Greater collaboration is also on the cards with the proposed new Courts and Civil Law (Miscellaneous Provisions) Bill 2021. If passed, the bill will enable lawyers and barristers to jointly provide legal services and facilitate a greater range of services and legal expertise for clients.

Conclusion

The successful law firm of the future will have at its core innovation, strategy, and change competencies. They will also have full digital capabilities both in-house and client facing. These elements will have knock on implications for the make-up of future law firms and we will see a greater emphasis on the recruitment of diverse, non-legal professionals equipped with the emerging skillsets of the digital 21st century.

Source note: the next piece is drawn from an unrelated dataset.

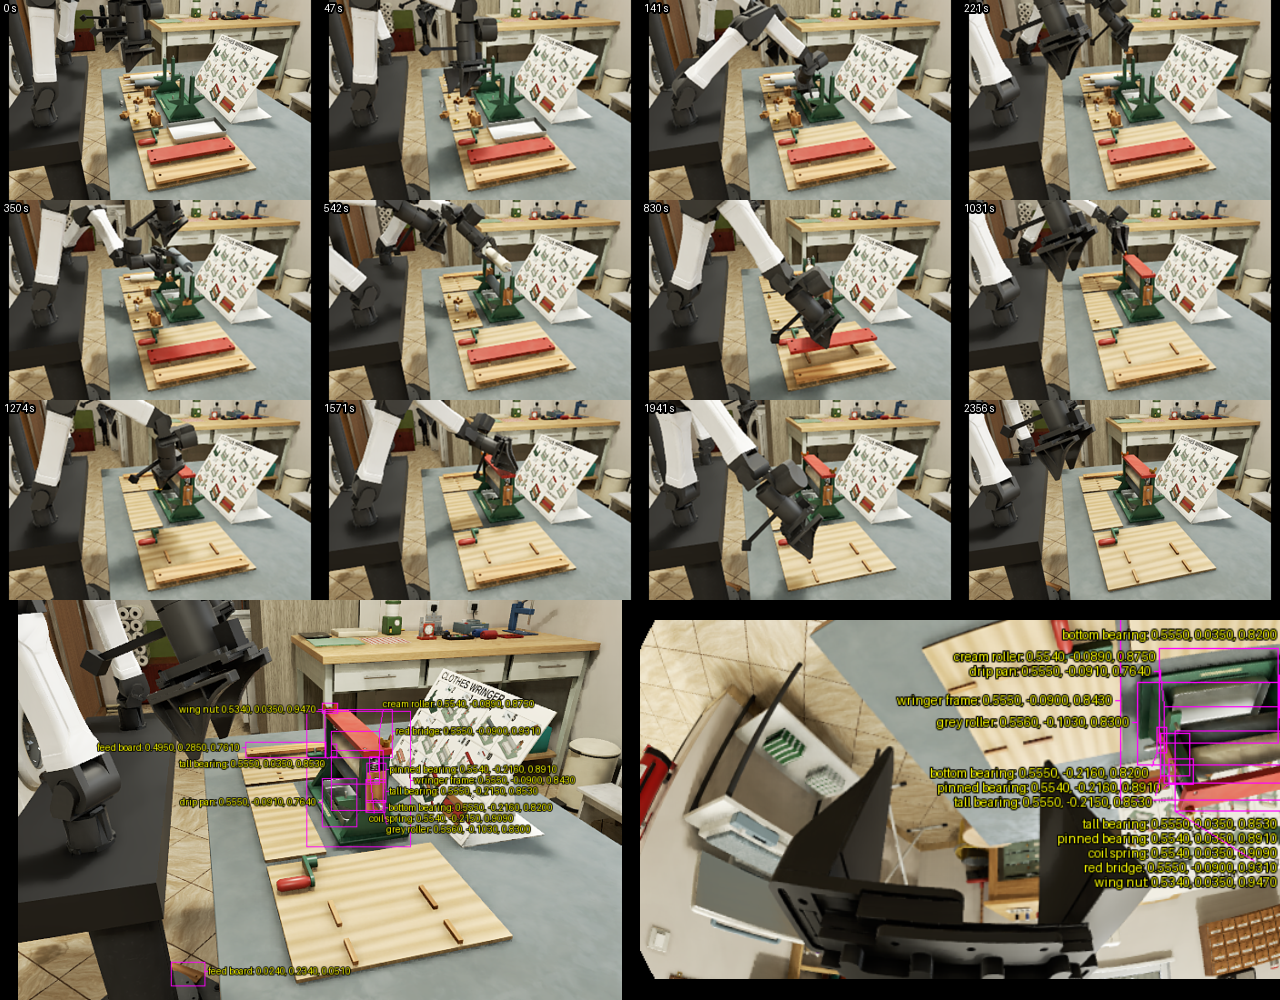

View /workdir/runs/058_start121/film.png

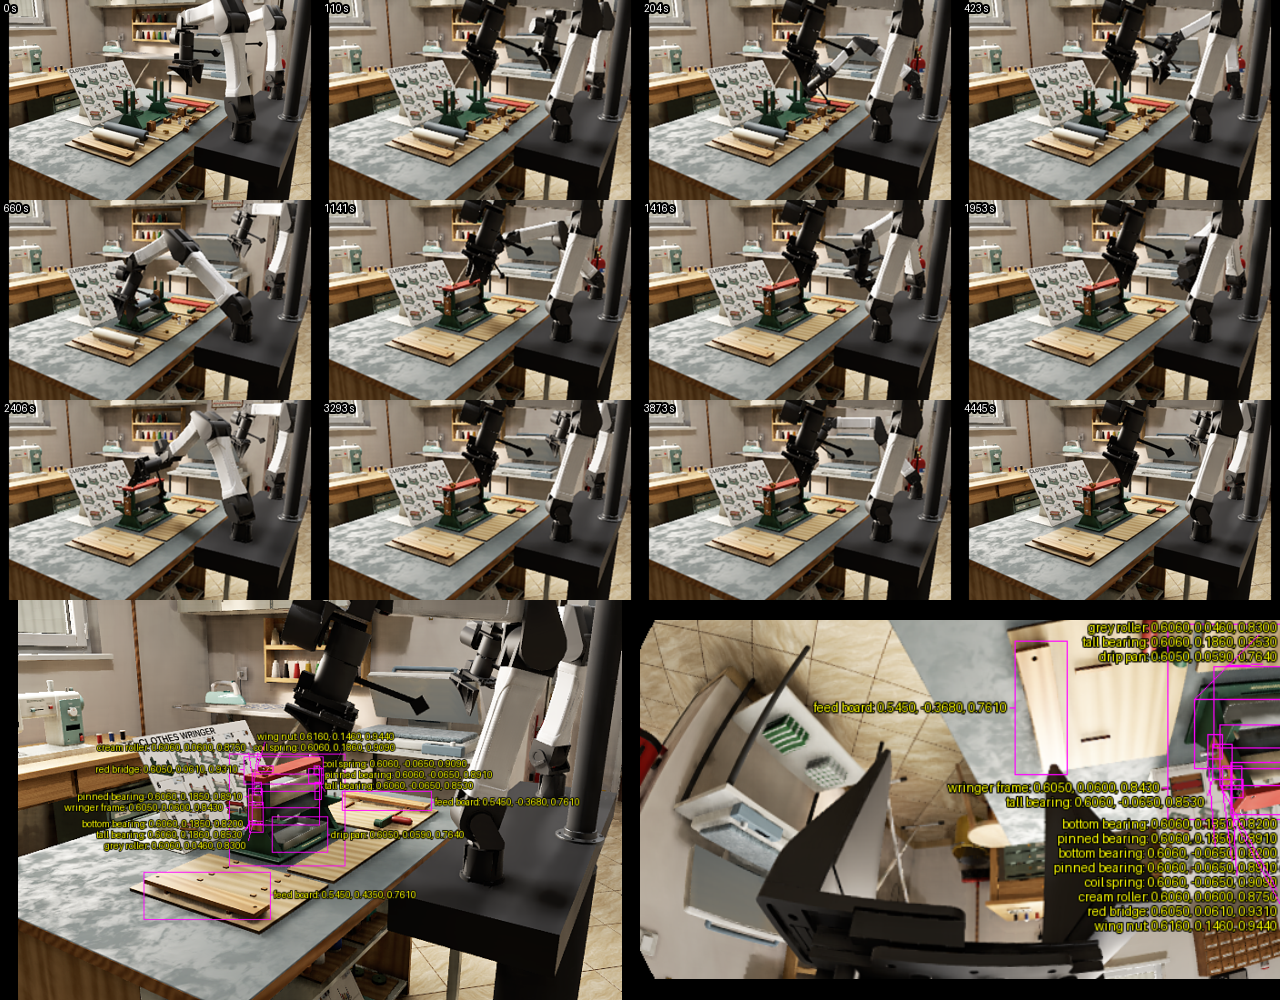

The best law firms will be client-centred, have an obsession will value creation and delivery. Above all, they will provide a brilliant client experience. They will have an ability to price innovatively and not be slaved to the billable hour, time recording, utilisation, and realization rates. These legal service providers will understand client lifetime value, be agile, and utilize different business models with different pay structures. They will adopt a multi-disciplinary and collaborative approach, instead of pyramids, walls, and silos. Above all, the firm of the future will be sustainable and will have a keen eye on its ESG corporate responsibilities to support the agenda of its clients and wider society.